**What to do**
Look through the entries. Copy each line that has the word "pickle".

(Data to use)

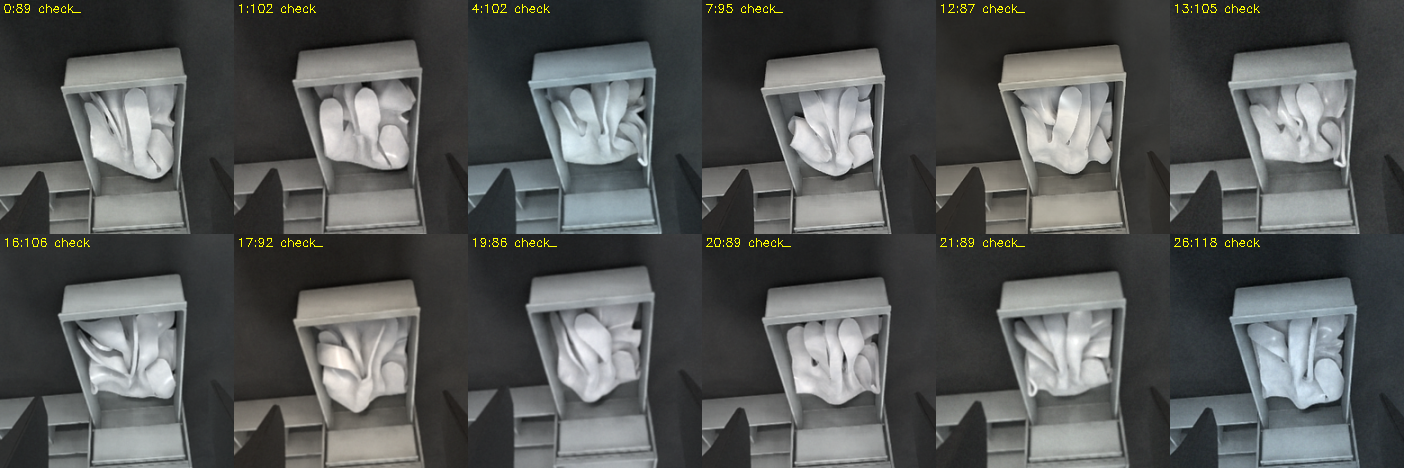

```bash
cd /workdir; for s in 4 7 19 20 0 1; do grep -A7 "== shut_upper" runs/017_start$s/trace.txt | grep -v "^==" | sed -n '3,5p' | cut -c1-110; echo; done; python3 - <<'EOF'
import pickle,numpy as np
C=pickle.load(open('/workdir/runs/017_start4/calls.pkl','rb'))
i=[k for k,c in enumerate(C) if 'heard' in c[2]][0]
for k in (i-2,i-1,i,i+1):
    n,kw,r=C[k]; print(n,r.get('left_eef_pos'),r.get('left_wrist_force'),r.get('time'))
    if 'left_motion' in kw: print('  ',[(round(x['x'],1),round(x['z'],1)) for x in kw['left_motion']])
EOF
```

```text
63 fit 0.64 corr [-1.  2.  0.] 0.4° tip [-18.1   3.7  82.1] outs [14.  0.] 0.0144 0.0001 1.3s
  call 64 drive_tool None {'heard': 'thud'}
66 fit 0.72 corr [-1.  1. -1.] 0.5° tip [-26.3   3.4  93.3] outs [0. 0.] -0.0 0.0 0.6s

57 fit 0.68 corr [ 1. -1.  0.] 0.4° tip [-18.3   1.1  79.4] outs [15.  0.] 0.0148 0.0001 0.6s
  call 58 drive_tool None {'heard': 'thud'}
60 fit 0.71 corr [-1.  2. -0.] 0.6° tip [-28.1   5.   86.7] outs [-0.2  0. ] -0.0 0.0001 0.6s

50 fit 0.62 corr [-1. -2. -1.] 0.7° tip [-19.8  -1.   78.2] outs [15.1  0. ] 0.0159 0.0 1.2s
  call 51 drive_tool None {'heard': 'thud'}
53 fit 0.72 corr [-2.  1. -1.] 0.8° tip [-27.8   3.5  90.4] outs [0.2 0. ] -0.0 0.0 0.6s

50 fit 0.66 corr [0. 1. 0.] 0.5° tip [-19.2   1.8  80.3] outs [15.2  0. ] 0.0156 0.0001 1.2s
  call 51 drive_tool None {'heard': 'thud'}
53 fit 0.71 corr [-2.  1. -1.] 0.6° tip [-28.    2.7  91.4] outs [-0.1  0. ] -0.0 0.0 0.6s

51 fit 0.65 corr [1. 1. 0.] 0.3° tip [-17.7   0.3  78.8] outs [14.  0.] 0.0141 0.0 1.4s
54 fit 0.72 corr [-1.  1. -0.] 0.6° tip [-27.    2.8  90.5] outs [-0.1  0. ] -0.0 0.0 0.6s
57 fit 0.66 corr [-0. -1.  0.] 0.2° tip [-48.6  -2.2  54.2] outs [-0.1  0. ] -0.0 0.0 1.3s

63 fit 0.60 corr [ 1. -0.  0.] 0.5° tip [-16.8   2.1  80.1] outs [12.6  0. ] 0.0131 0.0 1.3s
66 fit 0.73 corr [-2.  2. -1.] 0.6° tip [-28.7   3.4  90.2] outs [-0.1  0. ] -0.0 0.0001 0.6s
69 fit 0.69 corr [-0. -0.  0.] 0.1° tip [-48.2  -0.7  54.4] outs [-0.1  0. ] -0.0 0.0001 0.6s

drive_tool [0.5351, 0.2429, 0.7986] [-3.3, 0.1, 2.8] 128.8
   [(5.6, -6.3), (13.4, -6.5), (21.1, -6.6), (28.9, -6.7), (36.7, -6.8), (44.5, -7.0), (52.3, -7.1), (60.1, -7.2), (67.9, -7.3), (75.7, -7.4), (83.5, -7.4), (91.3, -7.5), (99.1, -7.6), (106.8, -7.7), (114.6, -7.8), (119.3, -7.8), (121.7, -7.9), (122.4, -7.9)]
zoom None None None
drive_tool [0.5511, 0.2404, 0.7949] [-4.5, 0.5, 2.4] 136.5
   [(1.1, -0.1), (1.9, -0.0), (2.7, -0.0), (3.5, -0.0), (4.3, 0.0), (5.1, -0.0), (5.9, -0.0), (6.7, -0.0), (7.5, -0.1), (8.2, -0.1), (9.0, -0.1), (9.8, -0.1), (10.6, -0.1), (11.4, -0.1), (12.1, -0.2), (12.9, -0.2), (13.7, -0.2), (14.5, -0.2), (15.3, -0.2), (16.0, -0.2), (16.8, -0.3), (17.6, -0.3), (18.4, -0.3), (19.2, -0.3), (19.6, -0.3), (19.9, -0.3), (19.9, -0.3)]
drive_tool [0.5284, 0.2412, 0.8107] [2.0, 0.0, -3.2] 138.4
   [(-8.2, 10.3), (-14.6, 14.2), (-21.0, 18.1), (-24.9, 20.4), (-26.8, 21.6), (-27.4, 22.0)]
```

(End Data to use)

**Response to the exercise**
import pickle,numpy as np
C=pickle.load(open('/workdir/runs/017_start4/calls.pkl','rb'))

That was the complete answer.